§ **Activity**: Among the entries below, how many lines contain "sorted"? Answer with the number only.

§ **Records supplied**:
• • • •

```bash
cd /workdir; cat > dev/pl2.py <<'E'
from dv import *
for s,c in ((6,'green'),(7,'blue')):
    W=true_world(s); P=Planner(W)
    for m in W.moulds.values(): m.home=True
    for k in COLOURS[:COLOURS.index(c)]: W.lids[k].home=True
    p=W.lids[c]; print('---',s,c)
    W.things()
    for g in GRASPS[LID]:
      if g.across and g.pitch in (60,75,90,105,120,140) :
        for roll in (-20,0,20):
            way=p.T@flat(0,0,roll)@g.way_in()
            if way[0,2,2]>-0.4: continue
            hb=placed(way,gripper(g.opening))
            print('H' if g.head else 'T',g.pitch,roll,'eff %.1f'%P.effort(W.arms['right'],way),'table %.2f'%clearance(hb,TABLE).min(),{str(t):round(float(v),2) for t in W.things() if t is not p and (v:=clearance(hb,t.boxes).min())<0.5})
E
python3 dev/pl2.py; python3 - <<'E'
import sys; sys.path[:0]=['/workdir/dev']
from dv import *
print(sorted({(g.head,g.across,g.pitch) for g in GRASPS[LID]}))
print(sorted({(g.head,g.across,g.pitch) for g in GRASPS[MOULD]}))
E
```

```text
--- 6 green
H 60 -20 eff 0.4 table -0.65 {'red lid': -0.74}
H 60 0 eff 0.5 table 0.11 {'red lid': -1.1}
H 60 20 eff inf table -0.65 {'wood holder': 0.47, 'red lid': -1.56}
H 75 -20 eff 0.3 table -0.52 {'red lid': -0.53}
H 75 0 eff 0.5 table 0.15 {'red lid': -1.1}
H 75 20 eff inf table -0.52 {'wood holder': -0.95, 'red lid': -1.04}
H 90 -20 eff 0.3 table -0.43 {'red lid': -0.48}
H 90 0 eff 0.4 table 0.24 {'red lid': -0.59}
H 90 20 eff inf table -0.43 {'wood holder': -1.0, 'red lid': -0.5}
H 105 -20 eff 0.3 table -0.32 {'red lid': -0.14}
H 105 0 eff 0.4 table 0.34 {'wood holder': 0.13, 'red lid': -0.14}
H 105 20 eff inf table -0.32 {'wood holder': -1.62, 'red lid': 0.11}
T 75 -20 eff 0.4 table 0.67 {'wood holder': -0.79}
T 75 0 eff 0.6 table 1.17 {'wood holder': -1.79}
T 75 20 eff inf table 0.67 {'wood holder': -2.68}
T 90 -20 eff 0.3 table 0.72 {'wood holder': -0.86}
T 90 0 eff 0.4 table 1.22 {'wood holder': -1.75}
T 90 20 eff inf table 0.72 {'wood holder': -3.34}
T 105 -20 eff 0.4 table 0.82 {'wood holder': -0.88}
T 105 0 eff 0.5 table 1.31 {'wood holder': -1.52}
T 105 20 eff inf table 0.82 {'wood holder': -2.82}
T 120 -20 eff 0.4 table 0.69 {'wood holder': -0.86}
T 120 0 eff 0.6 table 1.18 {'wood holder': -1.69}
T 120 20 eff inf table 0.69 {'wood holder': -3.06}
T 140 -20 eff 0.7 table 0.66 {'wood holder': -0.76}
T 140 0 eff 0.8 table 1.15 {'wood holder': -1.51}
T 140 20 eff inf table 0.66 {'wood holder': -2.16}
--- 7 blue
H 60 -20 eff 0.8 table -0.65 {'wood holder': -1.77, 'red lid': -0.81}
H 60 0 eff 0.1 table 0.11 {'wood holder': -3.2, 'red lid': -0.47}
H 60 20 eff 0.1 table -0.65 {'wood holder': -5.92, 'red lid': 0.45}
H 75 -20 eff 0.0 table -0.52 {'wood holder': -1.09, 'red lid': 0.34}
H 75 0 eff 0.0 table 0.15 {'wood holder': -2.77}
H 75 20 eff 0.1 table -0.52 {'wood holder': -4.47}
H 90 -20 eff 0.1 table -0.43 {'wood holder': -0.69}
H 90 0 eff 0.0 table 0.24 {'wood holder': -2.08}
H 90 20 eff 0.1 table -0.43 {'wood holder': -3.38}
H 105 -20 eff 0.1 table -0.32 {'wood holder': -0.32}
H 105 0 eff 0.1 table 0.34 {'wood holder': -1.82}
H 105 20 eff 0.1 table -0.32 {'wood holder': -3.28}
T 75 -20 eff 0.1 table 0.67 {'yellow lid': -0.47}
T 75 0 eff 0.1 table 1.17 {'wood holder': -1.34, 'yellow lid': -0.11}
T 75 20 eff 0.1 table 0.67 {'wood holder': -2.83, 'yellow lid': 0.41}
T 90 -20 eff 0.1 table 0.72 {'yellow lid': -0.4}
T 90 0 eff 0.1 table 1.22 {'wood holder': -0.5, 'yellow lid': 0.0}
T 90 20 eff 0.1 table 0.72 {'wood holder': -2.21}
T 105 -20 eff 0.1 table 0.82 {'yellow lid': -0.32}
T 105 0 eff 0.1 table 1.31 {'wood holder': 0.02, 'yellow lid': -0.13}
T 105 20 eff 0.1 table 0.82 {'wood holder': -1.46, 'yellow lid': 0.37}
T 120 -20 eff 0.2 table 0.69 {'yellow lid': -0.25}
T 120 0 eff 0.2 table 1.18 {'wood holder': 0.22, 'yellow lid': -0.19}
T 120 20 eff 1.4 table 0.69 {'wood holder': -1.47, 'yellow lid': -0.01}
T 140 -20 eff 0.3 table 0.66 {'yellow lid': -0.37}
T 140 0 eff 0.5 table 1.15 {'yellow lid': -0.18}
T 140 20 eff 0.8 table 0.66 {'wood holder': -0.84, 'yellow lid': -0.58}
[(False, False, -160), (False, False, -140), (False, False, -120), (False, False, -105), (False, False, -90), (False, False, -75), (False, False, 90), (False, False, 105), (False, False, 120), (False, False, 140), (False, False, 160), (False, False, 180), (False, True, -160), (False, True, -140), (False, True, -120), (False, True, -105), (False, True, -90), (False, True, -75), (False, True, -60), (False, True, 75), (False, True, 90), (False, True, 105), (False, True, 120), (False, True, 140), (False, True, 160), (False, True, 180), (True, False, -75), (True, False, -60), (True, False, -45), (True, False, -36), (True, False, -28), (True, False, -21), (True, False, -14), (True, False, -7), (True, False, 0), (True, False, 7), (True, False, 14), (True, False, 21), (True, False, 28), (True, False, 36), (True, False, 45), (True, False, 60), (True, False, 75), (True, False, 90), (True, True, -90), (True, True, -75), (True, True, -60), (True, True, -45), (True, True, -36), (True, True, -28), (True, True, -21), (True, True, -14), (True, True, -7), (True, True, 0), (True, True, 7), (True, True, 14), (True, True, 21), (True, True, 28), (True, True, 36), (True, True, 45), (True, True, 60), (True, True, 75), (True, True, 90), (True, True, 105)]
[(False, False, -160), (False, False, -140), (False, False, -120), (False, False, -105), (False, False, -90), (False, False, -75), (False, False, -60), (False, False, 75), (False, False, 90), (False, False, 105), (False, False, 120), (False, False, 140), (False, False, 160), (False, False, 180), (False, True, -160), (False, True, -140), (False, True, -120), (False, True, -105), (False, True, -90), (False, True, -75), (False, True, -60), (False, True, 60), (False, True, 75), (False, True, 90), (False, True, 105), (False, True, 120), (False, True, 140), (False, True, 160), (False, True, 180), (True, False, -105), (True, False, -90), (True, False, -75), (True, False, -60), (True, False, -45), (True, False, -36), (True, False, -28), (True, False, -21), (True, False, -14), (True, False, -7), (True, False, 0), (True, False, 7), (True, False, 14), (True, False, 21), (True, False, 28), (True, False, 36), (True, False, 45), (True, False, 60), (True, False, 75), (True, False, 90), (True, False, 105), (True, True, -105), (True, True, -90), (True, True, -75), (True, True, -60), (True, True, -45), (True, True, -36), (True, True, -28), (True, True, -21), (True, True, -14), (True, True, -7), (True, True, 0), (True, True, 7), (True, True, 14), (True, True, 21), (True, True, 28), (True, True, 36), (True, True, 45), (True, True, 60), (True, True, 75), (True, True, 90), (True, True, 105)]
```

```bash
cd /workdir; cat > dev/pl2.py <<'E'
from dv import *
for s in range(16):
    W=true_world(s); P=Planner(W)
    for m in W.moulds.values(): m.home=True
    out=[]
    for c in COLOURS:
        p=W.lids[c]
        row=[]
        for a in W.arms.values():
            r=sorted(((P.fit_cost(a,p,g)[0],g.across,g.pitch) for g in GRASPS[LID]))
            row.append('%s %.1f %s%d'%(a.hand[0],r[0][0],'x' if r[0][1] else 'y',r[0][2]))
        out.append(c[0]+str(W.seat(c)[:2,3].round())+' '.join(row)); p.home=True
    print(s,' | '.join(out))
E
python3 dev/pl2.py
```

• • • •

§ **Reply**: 3